Family Relationships

              There are no family relationships among any of our directors or executive officers.

Board Composition and Election of Directors

              Our board of directors is currently composed of nine members. Our certificate of incorporation, as currently in effect, provides for one director to be elected by the holders of our common stock, or the Common Director, two directors to be elected by the holders of our Series A convertible preferred stock, or the Series A Directors, one director to be elected by the holders of our Series B convertible preferred stock, or the Series B Director, one director to be elected by the holders of our Series E convertible preferred stock, or the Series E Director, and one director to be elected by the holders of our Series F convertible preferred stock, or the Series F Director. Pursuant to our fifth amended and restated voting agreement, or the Voting Agreement, by and among us, the Timothy P.

124


Table of Contents

Herbert 2013 Family Irrevocable GST Trust U/A/D November 27, 2013 and each holder of our convertible preferred stock, each party thereto agreed to vote all shares of common stock or the applicable class of convertible preferred stock, as the case may be, beneficially owned or controlled by such party, to cause the nomination and election of our then-serving chief executive officer as the Common Director, a designee of U.S. Venture Partners IX, L.P. and a designee of Kleiner Perkins Caufield & Byers as the Series A Directors, a designee of Synergy Life Science Partners, LP as the Series B Director, a designee of OrbiMed Private Investment V, L.P. as the Series E Director and a designee of Amzak Health Investors, LLC as the Series F Director. Each party to the Voting Agreement also agreed to vote all shares of common stock and convertible preferred stock beneficially owned or controlled by such stockholder to cause the nomination and election of three individuals designated by a majority of the Common Director, the Series A Directors, the Series B Director, the Series E Director and the Series F Director who are not our employees or officers, which we refer to as the Industry Directors. In accordance with the Voting Agreement, Mr. Herbert was elected as the Common Director, Messrs. Tansey and Mead were elected as the Series A Directors, Mr. Jain was elected as the Series B Director, Mr. Khuong was elected as the Series E Director, Ms. Erony was elected as the Series F Director and Ms. Nelson, Dr. Griffin and Mr. McCormick were elected as the Industry Directors.
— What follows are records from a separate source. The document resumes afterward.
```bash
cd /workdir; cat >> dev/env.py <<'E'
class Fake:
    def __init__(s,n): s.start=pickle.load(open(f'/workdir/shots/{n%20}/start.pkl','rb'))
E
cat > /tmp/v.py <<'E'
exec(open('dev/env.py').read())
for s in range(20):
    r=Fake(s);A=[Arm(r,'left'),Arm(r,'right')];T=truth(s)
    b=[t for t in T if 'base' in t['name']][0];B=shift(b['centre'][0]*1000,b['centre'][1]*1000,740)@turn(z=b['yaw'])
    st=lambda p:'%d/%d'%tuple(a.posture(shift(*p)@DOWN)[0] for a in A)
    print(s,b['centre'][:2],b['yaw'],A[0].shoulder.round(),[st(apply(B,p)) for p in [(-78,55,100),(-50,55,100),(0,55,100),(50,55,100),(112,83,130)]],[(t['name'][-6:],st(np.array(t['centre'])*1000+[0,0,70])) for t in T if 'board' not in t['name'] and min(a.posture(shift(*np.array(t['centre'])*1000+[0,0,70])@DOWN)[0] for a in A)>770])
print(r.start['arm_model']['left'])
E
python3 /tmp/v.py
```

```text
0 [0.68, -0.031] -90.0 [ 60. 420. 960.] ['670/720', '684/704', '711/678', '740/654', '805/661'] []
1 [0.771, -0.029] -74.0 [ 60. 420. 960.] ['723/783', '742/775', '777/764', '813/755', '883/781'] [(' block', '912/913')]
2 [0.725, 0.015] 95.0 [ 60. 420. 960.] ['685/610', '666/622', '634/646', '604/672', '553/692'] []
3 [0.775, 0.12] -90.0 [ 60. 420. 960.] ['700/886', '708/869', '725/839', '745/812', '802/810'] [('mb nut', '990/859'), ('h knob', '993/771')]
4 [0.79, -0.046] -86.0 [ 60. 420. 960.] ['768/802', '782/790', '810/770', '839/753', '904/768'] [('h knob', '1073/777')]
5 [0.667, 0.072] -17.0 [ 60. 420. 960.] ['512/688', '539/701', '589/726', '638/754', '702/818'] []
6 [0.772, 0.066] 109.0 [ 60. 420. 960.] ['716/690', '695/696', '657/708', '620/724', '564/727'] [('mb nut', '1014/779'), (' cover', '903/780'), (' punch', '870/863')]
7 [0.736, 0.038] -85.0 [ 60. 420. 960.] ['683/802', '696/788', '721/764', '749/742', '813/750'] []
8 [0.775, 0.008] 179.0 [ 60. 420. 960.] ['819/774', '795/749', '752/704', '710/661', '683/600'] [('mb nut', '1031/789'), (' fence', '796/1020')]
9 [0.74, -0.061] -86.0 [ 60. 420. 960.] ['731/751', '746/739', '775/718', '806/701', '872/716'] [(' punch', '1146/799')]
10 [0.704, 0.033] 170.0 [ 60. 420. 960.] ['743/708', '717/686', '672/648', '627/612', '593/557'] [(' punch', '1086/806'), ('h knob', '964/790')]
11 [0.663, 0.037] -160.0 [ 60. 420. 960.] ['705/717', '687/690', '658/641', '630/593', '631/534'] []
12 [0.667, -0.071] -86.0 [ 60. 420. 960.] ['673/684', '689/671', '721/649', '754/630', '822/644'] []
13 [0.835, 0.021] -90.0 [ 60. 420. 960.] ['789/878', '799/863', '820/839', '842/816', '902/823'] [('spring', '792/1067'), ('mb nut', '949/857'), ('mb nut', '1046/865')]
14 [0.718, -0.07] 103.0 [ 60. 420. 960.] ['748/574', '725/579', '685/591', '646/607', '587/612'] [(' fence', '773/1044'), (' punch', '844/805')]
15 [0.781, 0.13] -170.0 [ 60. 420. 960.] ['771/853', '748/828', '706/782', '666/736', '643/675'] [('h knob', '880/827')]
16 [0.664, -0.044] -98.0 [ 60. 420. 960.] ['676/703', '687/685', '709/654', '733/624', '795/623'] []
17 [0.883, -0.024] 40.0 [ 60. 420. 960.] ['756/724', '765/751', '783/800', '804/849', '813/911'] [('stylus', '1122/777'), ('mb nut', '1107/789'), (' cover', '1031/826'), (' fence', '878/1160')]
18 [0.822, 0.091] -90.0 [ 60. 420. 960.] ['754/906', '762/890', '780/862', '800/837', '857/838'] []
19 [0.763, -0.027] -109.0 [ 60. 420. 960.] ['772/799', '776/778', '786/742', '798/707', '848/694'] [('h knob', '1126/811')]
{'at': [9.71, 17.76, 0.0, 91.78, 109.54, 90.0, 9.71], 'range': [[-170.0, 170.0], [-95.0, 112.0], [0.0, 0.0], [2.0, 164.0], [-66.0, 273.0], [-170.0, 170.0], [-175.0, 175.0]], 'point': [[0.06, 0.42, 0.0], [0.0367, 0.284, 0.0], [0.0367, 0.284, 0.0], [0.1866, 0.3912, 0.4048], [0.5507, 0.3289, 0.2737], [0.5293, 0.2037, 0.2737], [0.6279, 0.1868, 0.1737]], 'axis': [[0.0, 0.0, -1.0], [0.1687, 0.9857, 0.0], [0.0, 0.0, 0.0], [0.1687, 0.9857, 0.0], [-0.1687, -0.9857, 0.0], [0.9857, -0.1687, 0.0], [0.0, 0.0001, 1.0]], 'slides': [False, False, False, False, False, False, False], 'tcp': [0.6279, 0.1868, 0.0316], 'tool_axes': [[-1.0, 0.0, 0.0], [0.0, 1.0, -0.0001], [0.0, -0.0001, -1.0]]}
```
              The provisions of our current certificate of incorporation and the Voting Agreement described above will no longer be in effect upon the closing of this offering and there will be no other contractual obligations regarding the election of our directors. Each of our current directors will continue to serve until the election and qualification of his or her successor, or his or her earlier death, resignation or removal.

Classified Board of Directors

              In accordance with our amended and restated certificate of incorporation, which will be in effect upon the closing of this offering, our board of directors will be divided into three classes of directors. At each annual meeting of stockholders, a class of directors will be elected for a three-year term to succeed the class whose terms are then expiring, to serve from the time of election and qualification until the third annual meeting following their election or until their earlier death, resignation or removal. Upon the closing of this offering, our directors will be divided among the three classes as follows:

              The Class I directors will be Timothy Herbert, Chau Khuong and Shawn T McCormick, and their terms will expire at our first annual meeting of stockholders following this offering.

              The Class II directors will be Joyce Erony, Mudit K. Jain and Dana G. Mead, Jr., and their terms will expire at our second annual meeting of stockholders following this offering.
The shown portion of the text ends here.